Selang beberapa menit, orang yang ditunggu-tunggu pun datang. Zio menghampiri Willy di tengah kerumunan orang-orang yang diselimuti lampu remang-remang. Wajahnya menunduk karena dia pasti akan dimarahi habis-habisan.

"Mana? Mana wanitaku?" sambut Willy dengan keadaan mabuk. "Kau kemari dengan tangan kosong? Astaga! Kau tidak berguna!" Zio pun hanya diam.

"Ah, sudahlah. Mood-ku sudah hancur. Aku ingin pulang!" Willy berjalan sempoyongan menuju pintu keluar, melihat itu Zio pun langsung membantunya. 

Namun, Zio malah terkejut saat Willy hendak menuju mobil yang ia bawa.

'Astaga! Mati aku!' rutuknya di dalam hati. Zio menggigit bibir bawah takut, seorang gadis yang ia tabrak sedang berbaring di dalam mobilnya, jangan sampai Willy melihat itu semua. 

"Um ... Will, bukannya kau bawa mobil sendiri? Kenapa kau malah menuju ke arah mobil yang kubawa."
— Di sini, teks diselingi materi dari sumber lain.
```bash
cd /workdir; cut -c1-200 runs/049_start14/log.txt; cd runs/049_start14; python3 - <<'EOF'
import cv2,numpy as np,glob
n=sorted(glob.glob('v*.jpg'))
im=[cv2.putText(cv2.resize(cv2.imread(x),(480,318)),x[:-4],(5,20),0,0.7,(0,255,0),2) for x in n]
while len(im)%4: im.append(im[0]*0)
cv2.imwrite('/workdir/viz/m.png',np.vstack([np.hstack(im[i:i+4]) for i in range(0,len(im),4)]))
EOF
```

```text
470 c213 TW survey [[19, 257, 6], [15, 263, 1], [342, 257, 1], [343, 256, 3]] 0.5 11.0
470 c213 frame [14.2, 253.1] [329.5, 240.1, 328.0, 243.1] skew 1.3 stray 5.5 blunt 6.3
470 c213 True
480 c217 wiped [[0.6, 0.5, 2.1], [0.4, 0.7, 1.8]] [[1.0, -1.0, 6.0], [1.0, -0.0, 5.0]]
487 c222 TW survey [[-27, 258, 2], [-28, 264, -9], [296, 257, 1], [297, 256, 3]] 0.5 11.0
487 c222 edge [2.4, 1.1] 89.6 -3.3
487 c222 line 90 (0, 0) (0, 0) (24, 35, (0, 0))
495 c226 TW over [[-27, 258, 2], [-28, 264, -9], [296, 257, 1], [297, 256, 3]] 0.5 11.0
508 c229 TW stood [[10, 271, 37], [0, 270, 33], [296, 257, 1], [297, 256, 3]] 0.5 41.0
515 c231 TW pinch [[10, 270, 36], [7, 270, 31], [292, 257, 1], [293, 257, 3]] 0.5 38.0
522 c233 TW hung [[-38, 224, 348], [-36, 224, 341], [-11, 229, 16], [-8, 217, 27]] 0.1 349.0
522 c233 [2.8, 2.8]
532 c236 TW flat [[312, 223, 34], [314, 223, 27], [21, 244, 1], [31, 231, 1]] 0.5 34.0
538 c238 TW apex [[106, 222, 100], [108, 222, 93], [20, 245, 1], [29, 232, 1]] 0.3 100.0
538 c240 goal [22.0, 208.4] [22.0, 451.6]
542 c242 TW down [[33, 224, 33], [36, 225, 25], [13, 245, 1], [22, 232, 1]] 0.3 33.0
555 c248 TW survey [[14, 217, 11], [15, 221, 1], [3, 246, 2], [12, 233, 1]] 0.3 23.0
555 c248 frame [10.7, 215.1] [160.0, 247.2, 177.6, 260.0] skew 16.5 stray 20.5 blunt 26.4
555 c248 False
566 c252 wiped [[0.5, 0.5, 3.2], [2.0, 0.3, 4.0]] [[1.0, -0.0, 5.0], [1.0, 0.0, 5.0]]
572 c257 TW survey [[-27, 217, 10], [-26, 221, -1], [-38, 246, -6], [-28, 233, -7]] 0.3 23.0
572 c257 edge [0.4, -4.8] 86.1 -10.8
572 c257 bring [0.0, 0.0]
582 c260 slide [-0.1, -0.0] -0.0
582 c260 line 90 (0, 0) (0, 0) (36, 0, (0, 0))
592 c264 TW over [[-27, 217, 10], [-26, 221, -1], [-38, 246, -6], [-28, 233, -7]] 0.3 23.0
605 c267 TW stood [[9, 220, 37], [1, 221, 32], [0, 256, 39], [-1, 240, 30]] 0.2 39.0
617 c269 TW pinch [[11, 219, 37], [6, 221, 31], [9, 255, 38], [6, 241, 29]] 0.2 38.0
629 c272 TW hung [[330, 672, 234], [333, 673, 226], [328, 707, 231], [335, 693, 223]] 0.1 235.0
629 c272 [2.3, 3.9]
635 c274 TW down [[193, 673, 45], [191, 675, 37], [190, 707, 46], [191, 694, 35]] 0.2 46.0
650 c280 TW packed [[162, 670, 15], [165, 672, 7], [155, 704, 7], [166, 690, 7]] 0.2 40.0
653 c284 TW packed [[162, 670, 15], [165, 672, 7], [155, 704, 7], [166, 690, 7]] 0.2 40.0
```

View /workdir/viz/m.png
"Zio, kau ingin aku mati apa? Mengendarai mobil di saat mabuk itu tidak baik! Jadi aku ikut denganmu. Biar nanti mobilku diurus oleh petugas di sini," jawab Willy dengan mata yang masih meler. Club di sana memang sudah setia dan sepenuhnya melayani Willy, karena itu adalah salah satu Club miliknya. 

"T-tapi ...."

Willy tidak mendengarkan penuturan Zio, kini dia sudah membuka pintu mobil bagian belakang. Sontak mata Willy memicing. Berbeda dengan Zio yang malah membuang muka, takut terkena semprotan dari atasannya. 

"Kau membawa seorang wanita? Kenapa kau tidak bilang, jadi aku tidak perlu memarahimu tadi," ujar Willy santai. "Eh, tapi tunggu. Kenapa dia tertidur? Oh, astaga! Kakinya juga terluka? Ck, dia bukan pesananku! Aku bilang kau carikan aku wanita yang segar dan menggoda, tapi kenapa kau malah memberiku wanita dengan keadaan seperti ini, Zio?"

Zio terdiam sejenak, dia bingung harus mengatakan apa. "Willy, dengarkan aku. Dia memang bukan pesananmu. Tapi dia —" Ucapannya sontak terhenti kala melihat Willy yang malah ambruk. Pria itu terkulai lemas tak sadarkan diri. "Willy! Ah, dia pingsan."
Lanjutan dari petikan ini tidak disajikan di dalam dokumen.